Like parents forgiving the antics of their naughty girl we returned to the leafy shopping precinct of Yarralumla to see what had changed. Are we in for another lecture? Armed with a shoddy camera we visited with an open mind.
It tends to be a breeding demographic that frequents this cafe during the brunch inch hours of a Saturday. Performing hurdles and swerving around children in three- or four-wheeled prams (or progressing on two or four human limbs) we found ourselves a table inside and sat down to catch our breath.

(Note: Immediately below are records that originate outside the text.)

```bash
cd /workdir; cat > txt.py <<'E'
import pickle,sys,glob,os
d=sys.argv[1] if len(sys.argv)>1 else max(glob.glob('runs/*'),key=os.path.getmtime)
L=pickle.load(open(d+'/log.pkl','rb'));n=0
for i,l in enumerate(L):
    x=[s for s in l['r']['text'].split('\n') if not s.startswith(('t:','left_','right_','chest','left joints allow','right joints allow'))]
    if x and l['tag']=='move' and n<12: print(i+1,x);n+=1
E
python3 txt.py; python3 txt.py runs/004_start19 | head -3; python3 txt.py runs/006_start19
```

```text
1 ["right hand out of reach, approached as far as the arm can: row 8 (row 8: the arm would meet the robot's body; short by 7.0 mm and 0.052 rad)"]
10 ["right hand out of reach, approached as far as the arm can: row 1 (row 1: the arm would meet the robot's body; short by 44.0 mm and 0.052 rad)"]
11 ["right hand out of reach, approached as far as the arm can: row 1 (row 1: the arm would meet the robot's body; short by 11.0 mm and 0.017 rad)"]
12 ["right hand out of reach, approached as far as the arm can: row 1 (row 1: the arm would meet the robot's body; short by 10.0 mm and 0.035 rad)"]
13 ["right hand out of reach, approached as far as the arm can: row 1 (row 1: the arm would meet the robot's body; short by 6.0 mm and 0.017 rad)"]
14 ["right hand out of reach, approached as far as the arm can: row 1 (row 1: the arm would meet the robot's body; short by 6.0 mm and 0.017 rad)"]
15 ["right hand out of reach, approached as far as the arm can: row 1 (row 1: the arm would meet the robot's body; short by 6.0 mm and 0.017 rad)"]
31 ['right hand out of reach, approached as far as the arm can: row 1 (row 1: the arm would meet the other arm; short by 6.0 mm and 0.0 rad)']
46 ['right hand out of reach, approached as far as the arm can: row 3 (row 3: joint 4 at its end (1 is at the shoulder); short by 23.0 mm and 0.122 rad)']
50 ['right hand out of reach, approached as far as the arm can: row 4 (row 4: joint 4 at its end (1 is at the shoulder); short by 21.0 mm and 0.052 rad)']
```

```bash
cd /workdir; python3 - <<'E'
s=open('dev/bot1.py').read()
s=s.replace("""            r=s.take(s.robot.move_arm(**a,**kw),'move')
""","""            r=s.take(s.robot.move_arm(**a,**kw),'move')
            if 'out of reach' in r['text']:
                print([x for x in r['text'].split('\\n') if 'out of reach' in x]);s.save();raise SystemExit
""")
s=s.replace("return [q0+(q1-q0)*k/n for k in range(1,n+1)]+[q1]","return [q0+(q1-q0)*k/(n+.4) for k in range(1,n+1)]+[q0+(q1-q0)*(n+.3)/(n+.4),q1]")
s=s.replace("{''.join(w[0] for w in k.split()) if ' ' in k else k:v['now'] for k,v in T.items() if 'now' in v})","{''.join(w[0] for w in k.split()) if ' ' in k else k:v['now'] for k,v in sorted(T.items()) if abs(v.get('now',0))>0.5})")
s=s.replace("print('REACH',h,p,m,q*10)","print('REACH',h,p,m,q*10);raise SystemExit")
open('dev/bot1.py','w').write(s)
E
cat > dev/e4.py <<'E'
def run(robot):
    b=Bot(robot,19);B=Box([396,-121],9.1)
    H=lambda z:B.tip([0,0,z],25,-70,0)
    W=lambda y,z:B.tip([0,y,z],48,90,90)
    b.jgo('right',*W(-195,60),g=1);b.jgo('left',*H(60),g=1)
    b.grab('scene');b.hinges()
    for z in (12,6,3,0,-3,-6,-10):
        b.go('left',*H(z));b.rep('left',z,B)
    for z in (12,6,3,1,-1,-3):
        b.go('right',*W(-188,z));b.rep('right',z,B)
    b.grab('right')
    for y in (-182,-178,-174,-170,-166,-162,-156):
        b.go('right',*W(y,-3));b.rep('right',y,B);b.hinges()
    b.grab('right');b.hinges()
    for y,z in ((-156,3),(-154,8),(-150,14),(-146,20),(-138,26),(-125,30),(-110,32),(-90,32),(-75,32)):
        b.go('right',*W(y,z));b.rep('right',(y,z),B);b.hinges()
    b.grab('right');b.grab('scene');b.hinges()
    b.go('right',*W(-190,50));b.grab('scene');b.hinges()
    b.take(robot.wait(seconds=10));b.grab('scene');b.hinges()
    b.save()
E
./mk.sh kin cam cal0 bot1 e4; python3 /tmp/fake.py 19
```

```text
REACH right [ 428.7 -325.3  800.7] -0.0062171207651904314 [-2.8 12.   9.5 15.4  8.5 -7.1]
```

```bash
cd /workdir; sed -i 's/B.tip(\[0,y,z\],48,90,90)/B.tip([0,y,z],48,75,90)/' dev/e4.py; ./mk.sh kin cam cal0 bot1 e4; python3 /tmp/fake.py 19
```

What first caught our eye was the number of staff present at Farmers daughter that morning. A small army of bright young things swarmed the cafe in crisp and white t-shirts. There were none of the service issues of the previous visit as a waitress swept away with our drinks order like an easy summer breeze. Decisions made on what to eat from the limited though clever menu, we were content to sit back with a paper and take in the mood. Water was provided in elegant glasses along with a carafe that looked suspiciously like a Chemex. Was the cafe looking to introduce the drip filter fanatics weapon of choice, or was this simply a coincidence? Perhaps we could have, should have asked.
Another lovely touch is the heavy handled cutlery. It gives one the feeling of truly sitting at a country table, despite some of the rather urbane touches to the cafe’s interior. Sitting at the rustic table the knife and fork have a strong presence in the grip – a feeling of longevity and quality. It’s a subtle and effective mechanism. You can read more about the general feel of the cafe in Barrister Barrister’s visit to check out the coffee scene a few months ago.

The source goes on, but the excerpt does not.